JDBC Connector is pretty straight forward to configure and relies on standard SQL, so following steps should apply to almost all database types and cloud providers. However, I am using Aws Aurora PostgreSQL database cluster with Confluent Kafka and Kafka Connect clusters. This involved some extra steps to create a network path between the two environments.

Setting up Confluent ’s access for Aurora database

Your Aurora database should be publicly accessible.

Next, you need to set up its security group to allow Confluent egress.

Get your cluster’s egress IPs from Confluent, and add them in your Aurora database’s security group. This step is specific to Aws and may not exactly map to Azure or GCP.

Create a table with timestamp and sequence based ID

Using your PostgreSQL client, create a table to test your setup.

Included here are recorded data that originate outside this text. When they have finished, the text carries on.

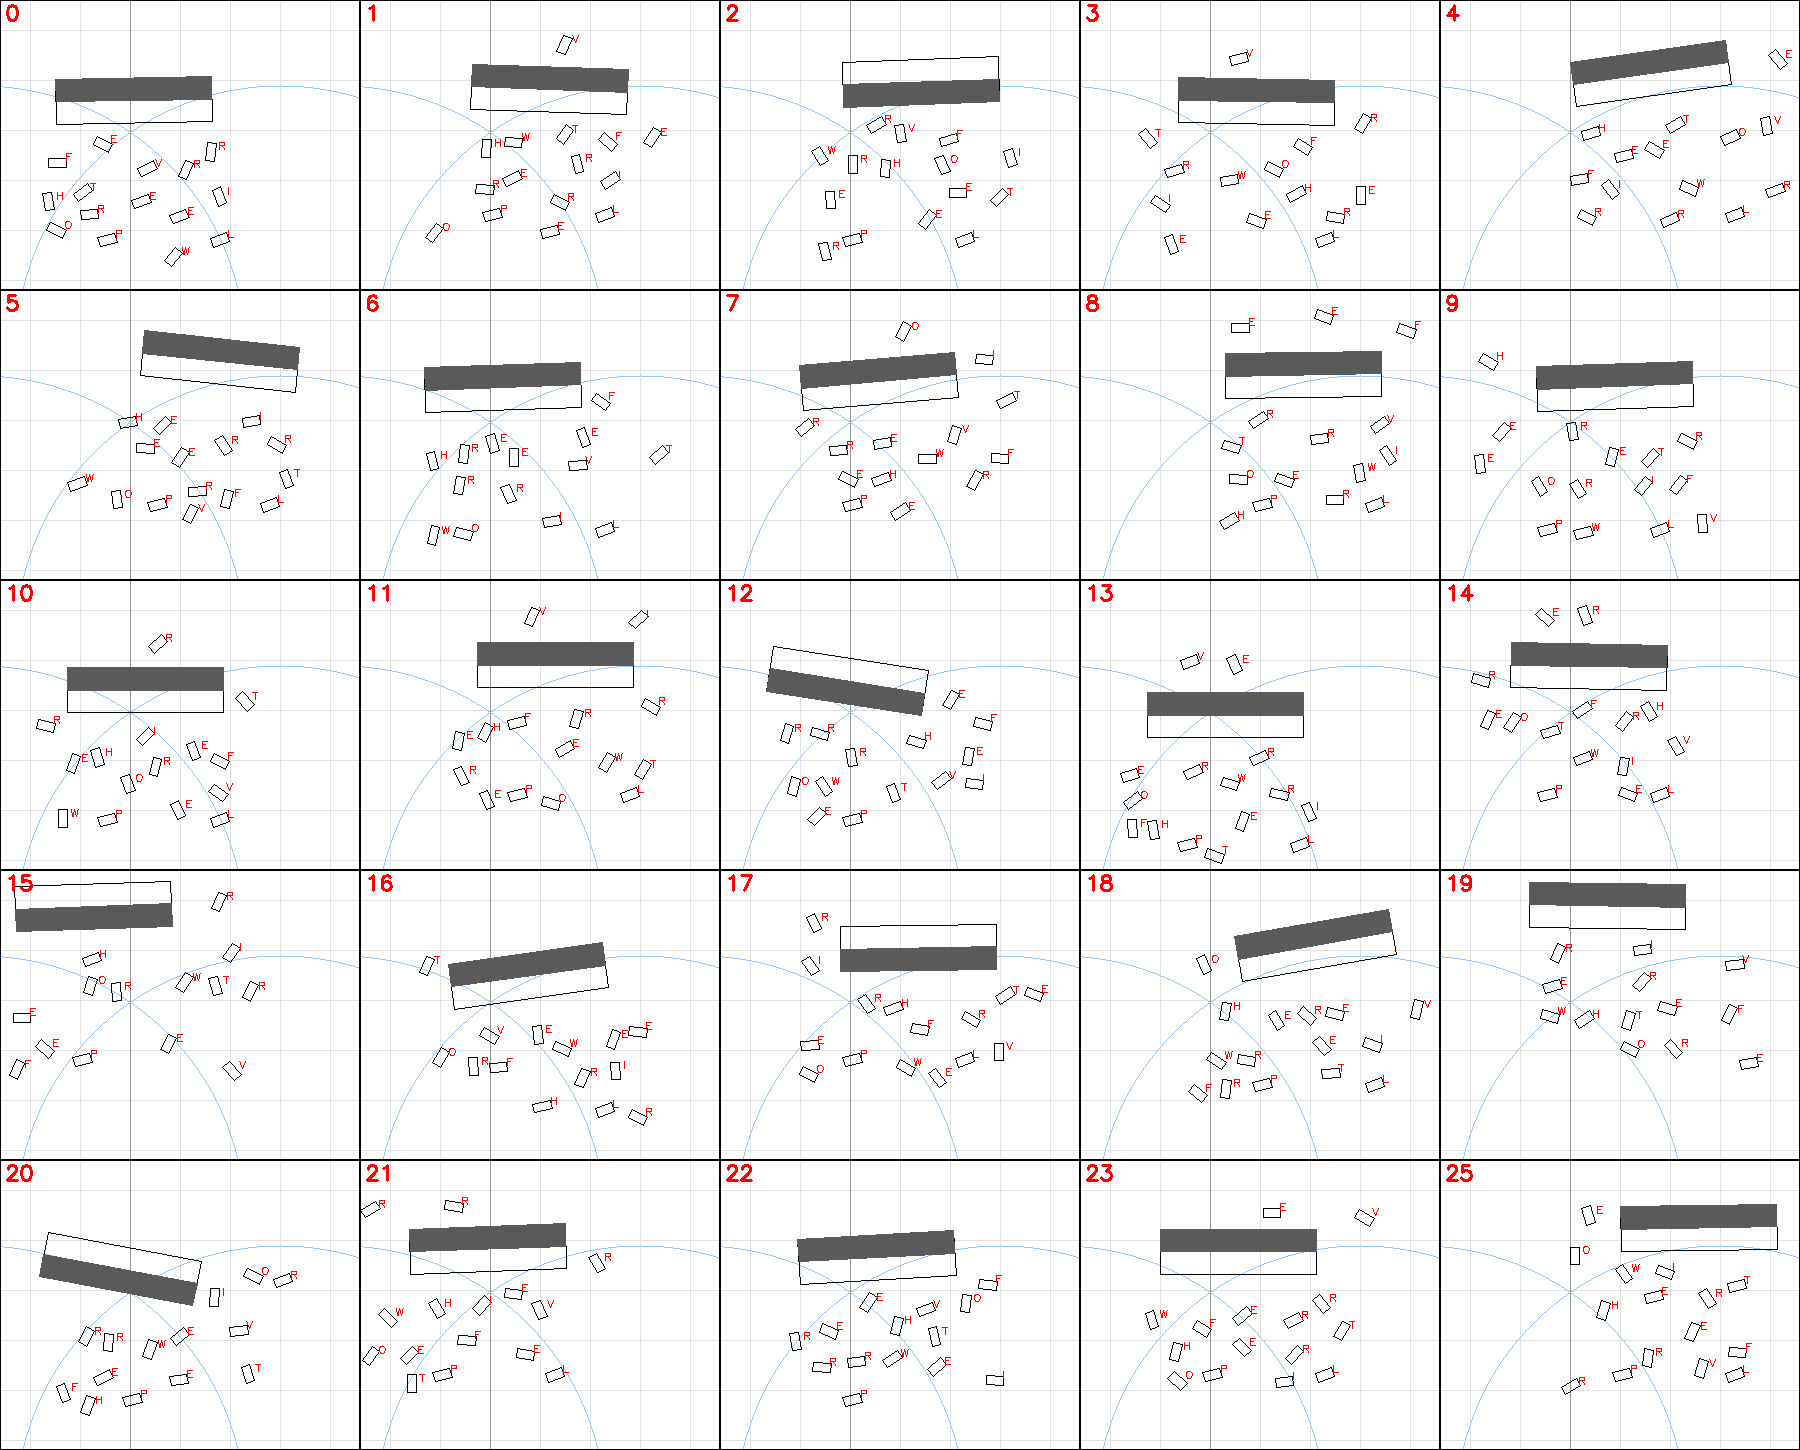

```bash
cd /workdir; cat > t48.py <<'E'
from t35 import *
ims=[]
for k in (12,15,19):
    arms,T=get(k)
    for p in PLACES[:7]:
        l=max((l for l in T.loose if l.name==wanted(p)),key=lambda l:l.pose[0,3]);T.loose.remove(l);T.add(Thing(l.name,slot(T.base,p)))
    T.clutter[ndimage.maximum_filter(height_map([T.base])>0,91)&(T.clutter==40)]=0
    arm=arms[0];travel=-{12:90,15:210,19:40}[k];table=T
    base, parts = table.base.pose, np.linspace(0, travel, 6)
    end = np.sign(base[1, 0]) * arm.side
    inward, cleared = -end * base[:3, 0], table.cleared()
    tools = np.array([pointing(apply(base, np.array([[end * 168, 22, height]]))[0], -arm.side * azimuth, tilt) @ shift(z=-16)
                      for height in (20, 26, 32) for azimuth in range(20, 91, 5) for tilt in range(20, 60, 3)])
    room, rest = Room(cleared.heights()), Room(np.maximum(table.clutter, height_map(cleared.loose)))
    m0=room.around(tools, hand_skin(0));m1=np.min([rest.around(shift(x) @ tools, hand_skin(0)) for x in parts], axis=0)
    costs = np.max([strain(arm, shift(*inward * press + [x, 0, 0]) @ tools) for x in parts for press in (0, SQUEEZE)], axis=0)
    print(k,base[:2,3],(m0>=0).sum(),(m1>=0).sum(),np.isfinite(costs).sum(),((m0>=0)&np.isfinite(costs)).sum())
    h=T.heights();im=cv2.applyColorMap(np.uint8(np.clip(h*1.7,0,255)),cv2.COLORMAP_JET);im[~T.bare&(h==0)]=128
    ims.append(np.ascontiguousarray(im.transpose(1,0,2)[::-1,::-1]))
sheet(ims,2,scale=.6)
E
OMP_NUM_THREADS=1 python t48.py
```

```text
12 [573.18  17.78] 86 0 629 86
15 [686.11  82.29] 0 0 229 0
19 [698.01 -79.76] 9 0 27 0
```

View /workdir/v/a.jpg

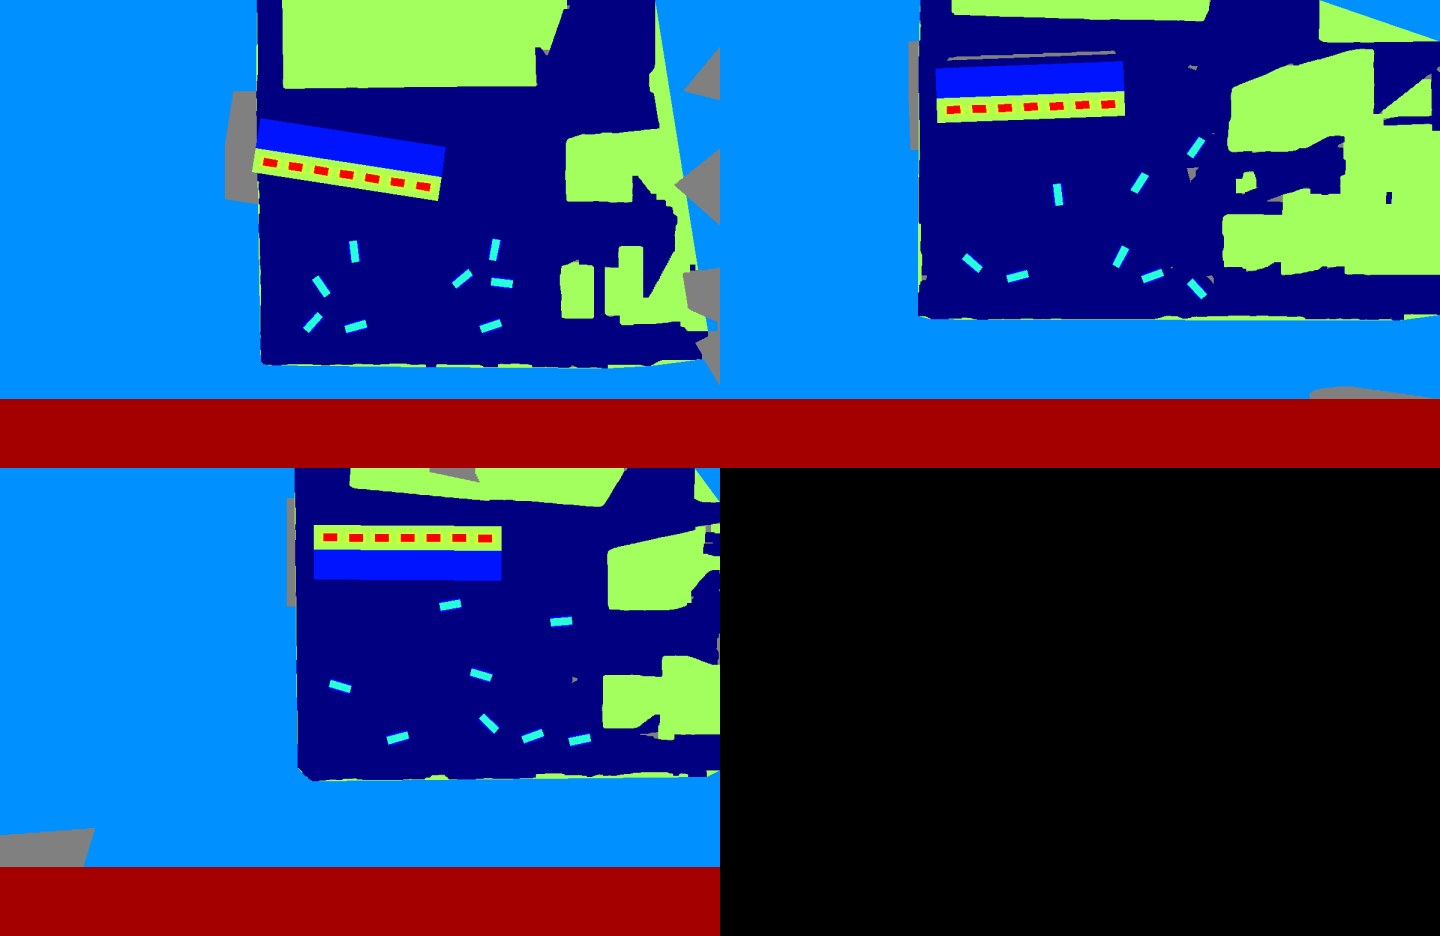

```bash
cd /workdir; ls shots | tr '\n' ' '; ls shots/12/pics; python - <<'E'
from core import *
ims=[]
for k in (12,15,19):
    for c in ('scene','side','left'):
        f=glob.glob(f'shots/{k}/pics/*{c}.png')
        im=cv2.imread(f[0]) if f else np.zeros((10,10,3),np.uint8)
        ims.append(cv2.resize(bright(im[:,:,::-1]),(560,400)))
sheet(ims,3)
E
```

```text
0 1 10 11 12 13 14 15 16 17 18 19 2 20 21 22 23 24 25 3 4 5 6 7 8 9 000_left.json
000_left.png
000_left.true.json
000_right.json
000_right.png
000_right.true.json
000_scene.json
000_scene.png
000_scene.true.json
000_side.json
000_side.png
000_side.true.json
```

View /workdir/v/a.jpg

The timestamp column will be needed in your Connector setup

CREATE TABLE events (
id SERIAL PRIMARY KEY,
topic text,
payload text,
timestamp timestamp NOT NULL,
key text
);

-- Indices -------------------------------------------------------

CREATE INDEX timestamp_idx ON events(timestamp);

Setup the Connector

Use a previously generated key/secret or generate new credentials for your kafka cluster (which is also hosted on Confluent). The Kafka topics will be created with the specified topic prefix followed by the database table name:

In the Database details section, you will specify your table, and timestamp field. Initially, you can also experiment with leaving the Table names field blank.

NOTE: For me including schema name before the table name did NOT work for JDBC connector and it continued to complain that the table does not exist. On the other hand, for CDC Connector: omitting schema name did not work. So if the your connector complaints that the table could not be found then experiment with this. This discrepancy is most probably due to the connector code implementation and how they interact with different databases and not specific to Confluent.

PS: Some connector settings do not get updated after creating for the first time. So it is wise to start afresh if you feel like your config changes are not taking effect.

You should consider specifying *Delay Interval* for a real system. The connector continues to read data from its last checkpoint, so if it has seen a certain timestamp, it will not retrieve any rows with earlier timestamp if some rows were committed out of order. To work around this issue, we can make the connector only read the data which was committed before: current-time minus the Delay Interval.

Timezone issue

I wasted almost eight hours when I repeatedly checked my setup and relaxed the network and database access.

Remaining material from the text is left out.